True-colour satellite image of Ireland, known in Irish as Éire.

Éire (pronounced [ˈeːrʲə] pronunciation ) is the Irish name of the island called Ireland in the English language. Éire is the nominative form in modern Irish of the name for the goddess called Ériu in Old Irish, a mythical figure who helped the Gaels conquer Ireland as described in the Book of Invasions. Éire is still used in the Irish language today to refer to the island of Ireland as well as the Republic of Ireland - as well as the goddess. The dative form Éirinn is anglicized as Erin, which is occasionally used as a poetic name for Ireland in English, and has also become a common feminine name in English. The name "Éire" features on all Irish coinage (and Irish euro coins), postage stamps, passports and other official state documents issued since 1937 — for instance the Official Seal of the President of Ireland. Before then, "Saorstát Éireann", the Irish translation of Irish Free State, was used except for postage stamps which regularly used "Éire" during the Irish Free State era in both definitive and special issues. The name was given in Article 4 of the 1937 Irish constitution to the Irish state, created under the 1921 Anglo-Irish Treaty, which was known between 1922 and 1937 as the Irish Free State. Article 4 stated that: "The name of the state is Éire, or, in the English language, Ireland." Article 8 states that Irish is the first official language.[1] Since 1949, the term Republic of Ireland has generally been used in preference to Éire, when speaking English. Technically, as the Republic of Ireland Act enacted in 1948 makes clear that the "Republic of Ireland" is actually a description rather than the name of the state, even if generally used as such. The Constitution of Ireland makes clear that the name of the state in the English Language is "Ireland".[2] From January 2007, the Irish government nameplates at meetings of the European Union have borne both Éire and Ireland following the adoption of Irish as a working language of the European Union.

Contents

Etymology

Further information: ÉriuErinHibernia, and Iverni

Éire is the modern Irish form of Old Irish Ériu. Comparison with ancient transcriptions of the name of the island of Ireland, and forms known from other Celtic languages, yields the Common Celtic reconstruction *φīwerjō, stem *φīwerjon-. The Celtic form implies Proto-Indo-European *piHwerjon-, likely related to the adjectival stem *piHwer- "fat" (cf. Sanskrit pīvan, f. pīvarī and by-form pīvara, "fat, full, abounding") hence meaning "fat land" or "land of abundance". From the later Q-Celtic form *īwerjon-, in which the original p of the stem had been dropped (cf. *pater > athair "father"), was borrowed the Welsh Iwerddon "Ireland". From a similar or somewhat later form were also borrowed Greek Ἰέρνη I[w]ernē and Ἰουερνία Iouernia; the latter form was converted into Latin Hibernia. Old Irish Ériu is directly descended from *φīwerjō > Q-Celtic *īweriū;[3] from it was borrowed Old English Íras "men of Ireland", whence Íraland "land of the Íras, Ireland". Older explanations for the etymology of Éire, no longer considered linguistically plausible, are:

  • Derived from a root word Ara (also spelt Arya, Aire or Aera) meaning noble, as in 'Aryan'. Among the very many poetic names for the island of Ireland was Mág Ealga meaning plain of the nobles.
  • Ar or Ir in the Irish language also meant land, and according to old manuscripts was the name given to the lands of the mythological Celtic tribe of Gael Glas who travelled from Scythia across Greece and eventually to Ireland.

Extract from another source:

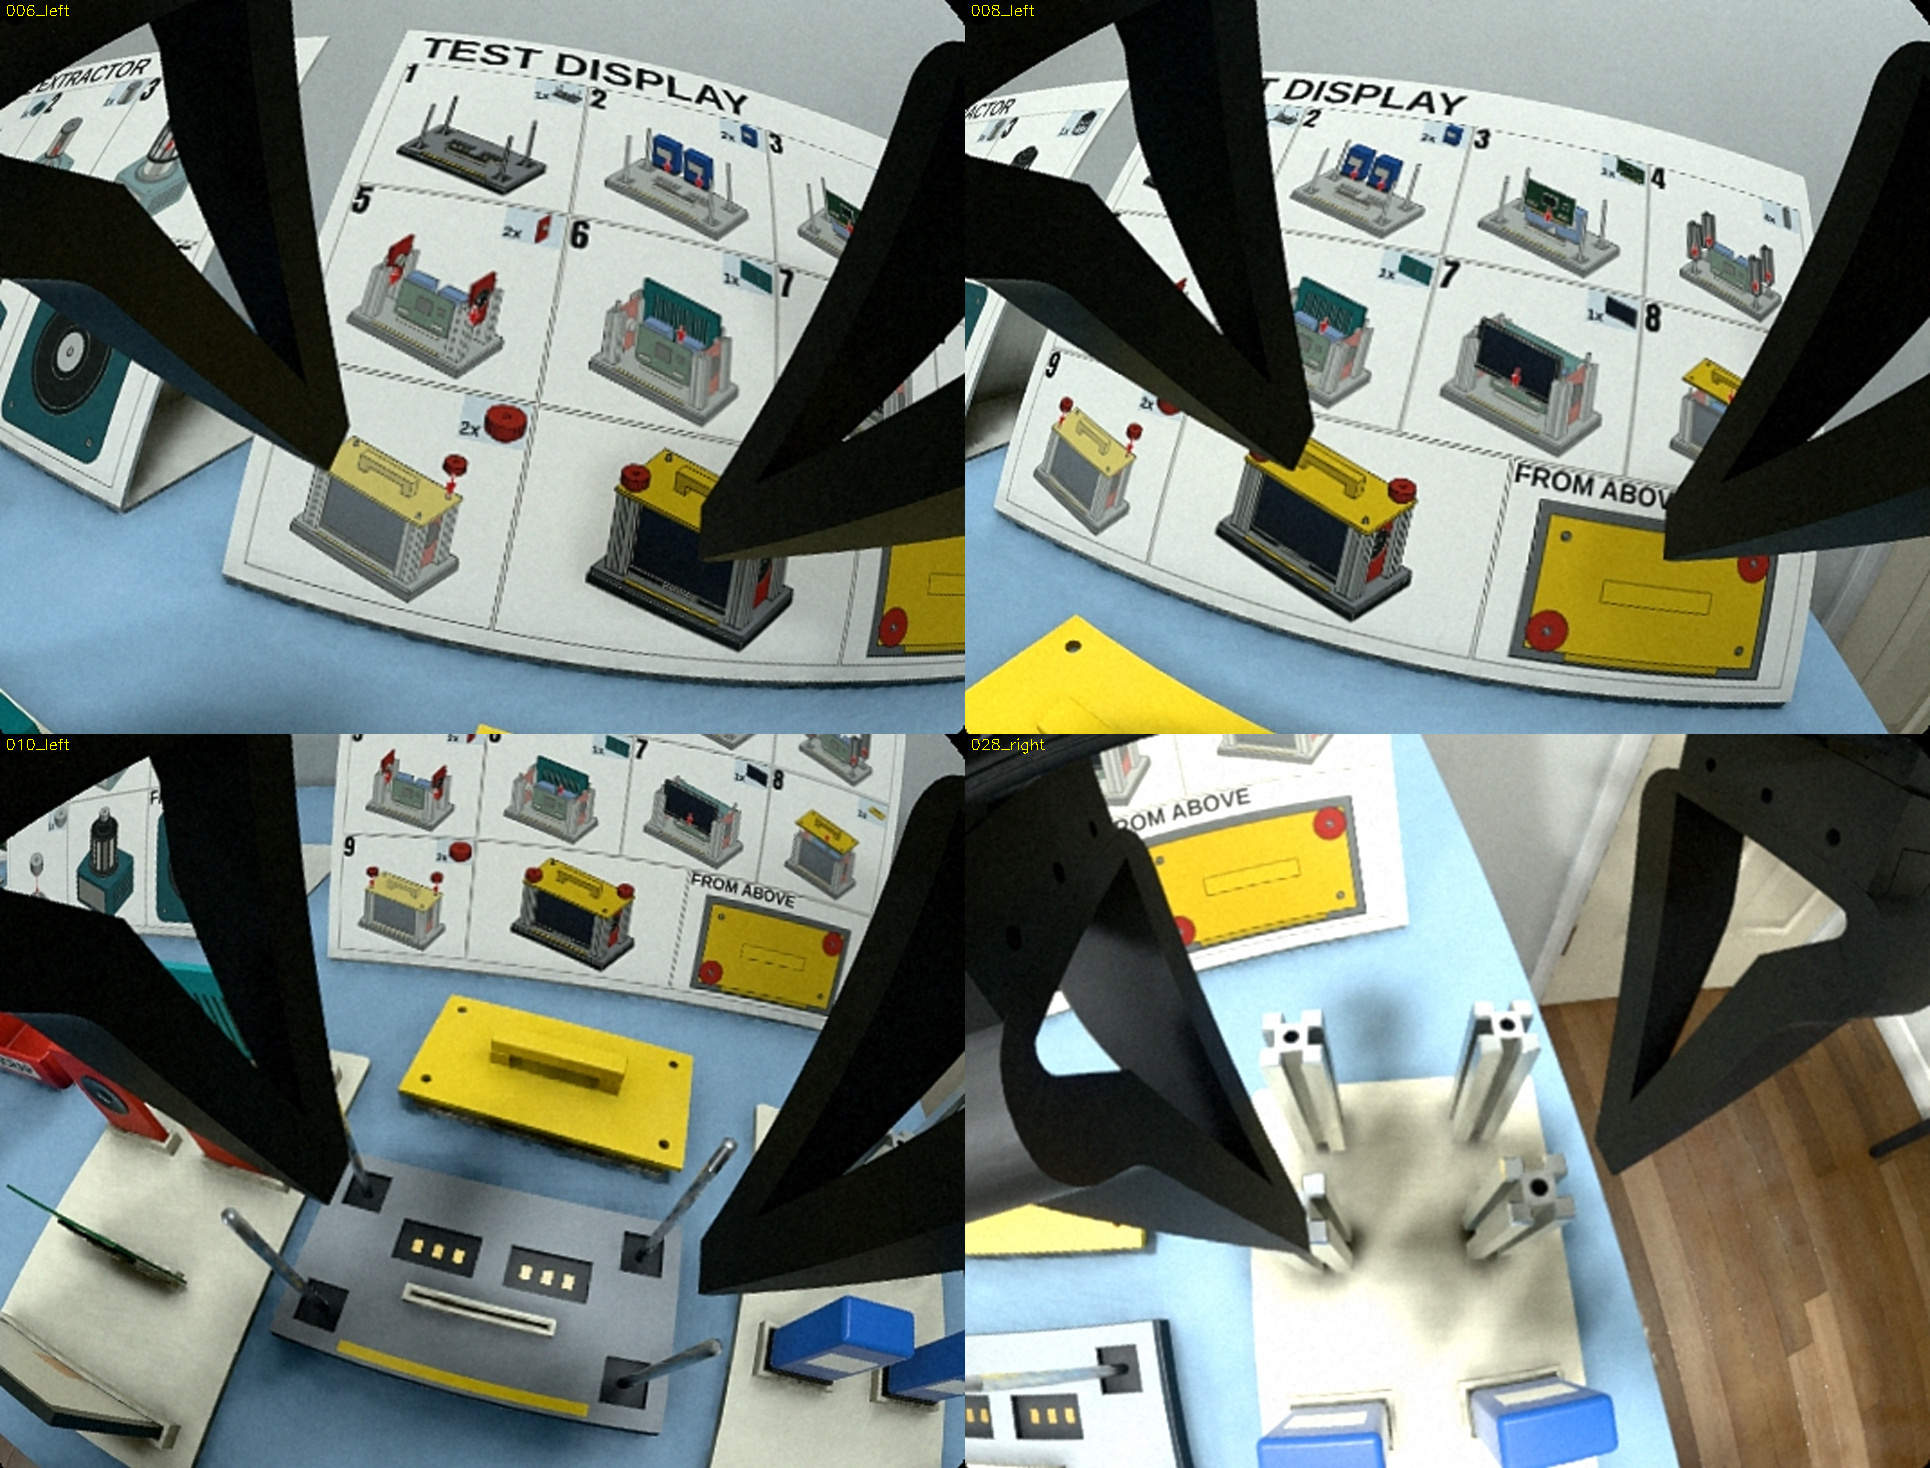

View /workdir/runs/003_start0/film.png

Difference between Éire and Erin

While Éire is simply the name for Ireland in the Irish language, and sometimes used in the English, Erin is a common poetic name for Ireland in English. The distinction between the two is one of the difference between cases of nouns in Irish. Éire is the nominative case, the case that is used for nouns that are the subject of a sentence i.e. the noun that is doing something. Erin is a Hiberno-English derivative of Éirinn, the Irish dative case of Éire i.e. a noun to which something is given, as in the phrase Éirinn Go Brách ((To) Ireland for Ever). It is very common to also see Éireann used in the titles of companies and institutions in Ireland e.g. Iarnród Éireann (Irish Rail), Dáil Éireann (Irish Parliament) or Poblacht na hÉireann (The Irish Republic). This is Éire in its genitive case, when it marks possession of another noun or being the most important noun in a multi-noun combination.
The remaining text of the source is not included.